Angiostatin induces intracellular acidosis and anoikis in endothelial cells at a tumor-like low pH.

Angiostatin inhibits angiogenesis by binding to endothelial cells (ECs) lining the vasculature of growing tumors. These cells are in a dynamic state during angiogenesis and are thus not firmly attached to the extracellular matrix. This makes them more vulnerable to anoikis, a process resulting in cell death initiated by or promoted by loss of attachment.
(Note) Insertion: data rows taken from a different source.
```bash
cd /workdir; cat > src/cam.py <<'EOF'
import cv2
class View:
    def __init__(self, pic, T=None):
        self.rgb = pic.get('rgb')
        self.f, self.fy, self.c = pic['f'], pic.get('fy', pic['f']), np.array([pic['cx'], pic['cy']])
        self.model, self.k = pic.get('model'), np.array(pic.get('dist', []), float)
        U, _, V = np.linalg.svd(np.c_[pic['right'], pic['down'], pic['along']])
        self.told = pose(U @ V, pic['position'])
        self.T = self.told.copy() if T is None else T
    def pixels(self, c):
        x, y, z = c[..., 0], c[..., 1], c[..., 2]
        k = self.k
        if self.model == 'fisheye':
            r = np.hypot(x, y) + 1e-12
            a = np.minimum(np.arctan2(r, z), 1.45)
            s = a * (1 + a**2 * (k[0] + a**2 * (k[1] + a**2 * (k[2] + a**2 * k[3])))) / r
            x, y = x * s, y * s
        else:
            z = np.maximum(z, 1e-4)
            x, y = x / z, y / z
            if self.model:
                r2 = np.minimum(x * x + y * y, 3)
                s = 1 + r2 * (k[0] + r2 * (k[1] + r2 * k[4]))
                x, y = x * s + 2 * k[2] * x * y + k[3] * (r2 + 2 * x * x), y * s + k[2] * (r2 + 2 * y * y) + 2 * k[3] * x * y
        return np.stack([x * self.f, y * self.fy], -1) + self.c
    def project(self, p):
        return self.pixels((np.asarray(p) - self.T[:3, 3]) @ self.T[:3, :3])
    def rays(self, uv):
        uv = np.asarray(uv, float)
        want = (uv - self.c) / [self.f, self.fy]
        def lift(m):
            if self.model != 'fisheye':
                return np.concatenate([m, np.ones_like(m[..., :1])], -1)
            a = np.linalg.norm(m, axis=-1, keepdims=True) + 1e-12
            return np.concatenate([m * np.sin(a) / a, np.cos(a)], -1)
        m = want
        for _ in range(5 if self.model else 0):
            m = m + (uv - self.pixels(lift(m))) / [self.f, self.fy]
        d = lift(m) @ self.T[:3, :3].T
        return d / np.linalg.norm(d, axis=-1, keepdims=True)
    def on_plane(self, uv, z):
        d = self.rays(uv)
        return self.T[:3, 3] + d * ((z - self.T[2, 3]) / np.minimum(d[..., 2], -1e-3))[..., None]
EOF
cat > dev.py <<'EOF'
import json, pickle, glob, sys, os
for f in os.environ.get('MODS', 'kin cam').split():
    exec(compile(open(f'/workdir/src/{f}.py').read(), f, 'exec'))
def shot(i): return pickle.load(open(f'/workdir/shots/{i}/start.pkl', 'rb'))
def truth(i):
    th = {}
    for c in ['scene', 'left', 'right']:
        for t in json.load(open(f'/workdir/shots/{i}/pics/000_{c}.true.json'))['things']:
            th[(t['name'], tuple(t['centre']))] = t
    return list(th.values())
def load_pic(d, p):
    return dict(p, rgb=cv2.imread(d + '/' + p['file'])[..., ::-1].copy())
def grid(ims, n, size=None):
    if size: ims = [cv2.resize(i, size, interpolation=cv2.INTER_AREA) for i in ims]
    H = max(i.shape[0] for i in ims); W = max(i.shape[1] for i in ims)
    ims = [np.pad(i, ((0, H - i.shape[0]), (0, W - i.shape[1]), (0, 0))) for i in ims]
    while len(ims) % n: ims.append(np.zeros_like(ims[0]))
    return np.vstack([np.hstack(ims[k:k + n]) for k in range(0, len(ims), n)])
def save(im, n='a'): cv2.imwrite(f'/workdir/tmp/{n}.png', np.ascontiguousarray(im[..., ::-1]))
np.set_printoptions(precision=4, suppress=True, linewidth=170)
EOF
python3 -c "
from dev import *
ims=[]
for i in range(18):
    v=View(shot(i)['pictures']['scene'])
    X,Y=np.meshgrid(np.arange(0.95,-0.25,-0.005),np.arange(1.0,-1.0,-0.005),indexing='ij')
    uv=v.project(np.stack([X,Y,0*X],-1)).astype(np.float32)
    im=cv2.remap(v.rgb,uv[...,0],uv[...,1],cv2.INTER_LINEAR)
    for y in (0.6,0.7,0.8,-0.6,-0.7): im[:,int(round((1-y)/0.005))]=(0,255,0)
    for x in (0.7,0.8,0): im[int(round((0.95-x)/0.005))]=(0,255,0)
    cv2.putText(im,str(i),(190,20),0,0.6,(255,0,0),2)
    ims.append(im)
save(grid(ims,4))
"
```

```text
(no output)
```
Another potential source of EC vulnerability during tumor angiogenesis is that tumor extracellular pH is typically lower than in normal tissues. This presents an additional challenge to ECs in terms of maintaining ionic homeostasis. We report here that the lethality of angiostatin is significantly enhanced both by reduced matrix attachment during exposure and lowered extracellular pH (pH(e)). Another effect of angiostatin at reduced pH(e) is a decreased intracellular pH (pH(i)). These effects were observed in three model systems: aortic ring sprouts, ECs during tube formation, and ECs in a scratch/migration assay. In these three dynamic assays, angiostatin-induced cell death and intracellular acidification were clearly seen when pH(e) was reduced to 6.7. The intracellular acidification was far greater than that induced by pH(e) reduction alone. In contrast, the effect of angiostatin on pH(i) and on viability were not observed in a subconfluent monolayer in which the cells were allowed to attach to substrate for 48 h prior to exposure to angiostatin. These data suggest that low pH(e) and reduced adhesion to matrix play a role in the specificity of angiostatin for tumor neovasculature in contrast to wound healing and other normal angiogenic processes. The results also implicate roles for both pH(e) and pH(i) regulation in the mechanism of angiostatin action.